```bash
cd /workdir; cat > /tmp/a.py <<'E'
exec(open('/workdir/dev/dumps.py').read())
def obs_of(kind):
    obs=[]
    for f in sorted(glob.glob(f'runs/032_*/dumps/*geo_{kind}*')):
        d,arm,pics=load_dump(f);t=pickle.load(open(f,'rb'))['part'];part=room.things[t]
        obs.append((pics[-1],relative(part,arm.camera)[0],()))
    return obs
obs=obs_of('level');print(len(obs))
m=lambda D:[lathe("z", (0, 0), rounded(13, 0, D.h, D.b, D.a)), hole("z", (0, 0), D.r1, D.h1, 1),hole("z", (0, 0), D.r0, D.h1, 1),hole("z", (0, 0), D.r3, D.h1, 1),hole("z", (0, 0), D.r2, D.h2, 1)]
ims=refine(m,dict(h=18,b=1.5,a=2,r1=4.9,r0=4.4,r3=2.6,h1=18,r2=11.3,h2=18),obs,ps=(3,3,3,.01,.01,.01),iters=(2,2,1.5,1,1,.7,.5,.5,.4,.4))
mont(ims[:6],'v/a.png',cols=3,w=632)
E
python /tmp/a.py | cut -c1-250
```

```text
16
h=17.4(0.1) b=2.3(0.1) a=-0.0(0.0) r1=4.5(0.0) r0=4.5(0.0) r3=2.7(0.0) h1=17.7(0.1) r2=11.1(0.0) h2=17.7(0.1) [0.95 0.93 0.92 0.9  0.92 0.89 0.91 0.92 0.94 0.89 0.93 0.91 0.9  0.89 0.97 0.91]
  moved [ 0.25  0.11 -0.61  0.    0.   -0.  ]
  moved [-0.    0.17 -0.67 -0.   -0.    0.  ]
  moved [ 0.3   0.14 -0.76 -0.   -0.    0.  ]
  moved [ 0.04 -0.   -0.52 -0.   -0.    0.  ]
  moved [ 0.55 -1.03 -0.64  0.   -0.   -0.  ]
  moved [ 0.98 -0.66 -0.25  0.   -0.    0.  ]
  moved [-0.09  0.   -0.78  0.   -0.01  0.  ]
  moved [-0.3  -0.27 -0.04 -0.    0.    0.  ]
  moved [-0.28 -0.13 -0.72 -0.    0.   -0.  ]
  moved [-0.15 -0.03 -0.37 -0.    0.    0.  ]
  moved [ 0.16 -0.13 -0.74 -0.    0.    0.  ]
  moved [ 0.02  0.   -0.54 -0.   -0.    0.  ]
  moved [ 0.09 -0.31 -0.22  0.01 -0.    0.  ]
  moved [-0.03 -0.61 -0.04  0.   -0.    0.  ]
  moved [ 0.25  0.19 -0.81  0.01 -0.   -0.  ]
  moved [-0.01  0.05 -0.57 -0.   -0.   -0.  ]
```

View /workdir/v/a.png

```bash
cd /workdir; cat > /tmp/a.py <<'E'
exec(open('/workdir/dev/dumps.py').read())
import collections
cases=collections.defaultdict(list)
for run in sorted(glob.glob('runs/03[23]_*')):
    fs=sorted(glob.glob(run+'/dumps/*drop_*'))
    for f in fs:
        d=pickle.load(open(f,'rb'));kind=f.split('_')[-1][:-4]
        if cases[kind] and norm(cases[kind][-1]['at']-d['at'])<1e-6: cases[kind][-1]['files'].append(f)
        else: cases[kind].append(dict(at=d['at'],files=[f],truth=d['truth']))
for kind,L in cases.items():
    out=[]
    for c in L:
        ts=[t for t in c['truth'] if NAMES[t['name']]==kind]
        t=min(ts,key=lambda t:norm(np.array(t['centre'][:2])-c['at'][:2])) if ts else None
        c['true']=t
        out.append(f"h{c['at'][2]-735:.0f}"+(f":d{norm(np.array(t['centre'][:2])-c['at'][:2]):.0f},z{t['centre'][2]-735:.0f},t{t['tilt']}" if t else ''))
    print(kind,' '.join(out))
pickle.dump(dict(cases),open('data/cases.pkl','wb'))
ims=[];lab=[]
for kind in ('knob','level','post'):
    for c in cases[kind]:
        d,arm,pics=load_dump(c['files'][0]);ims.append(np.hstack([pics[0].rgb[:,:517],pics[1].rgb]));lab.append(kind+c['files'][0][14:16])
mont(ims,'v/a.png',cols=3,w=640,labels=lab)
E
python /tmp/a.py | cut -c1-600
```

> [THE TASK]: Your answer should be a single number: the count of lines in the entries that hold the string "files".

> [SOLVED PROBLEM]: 3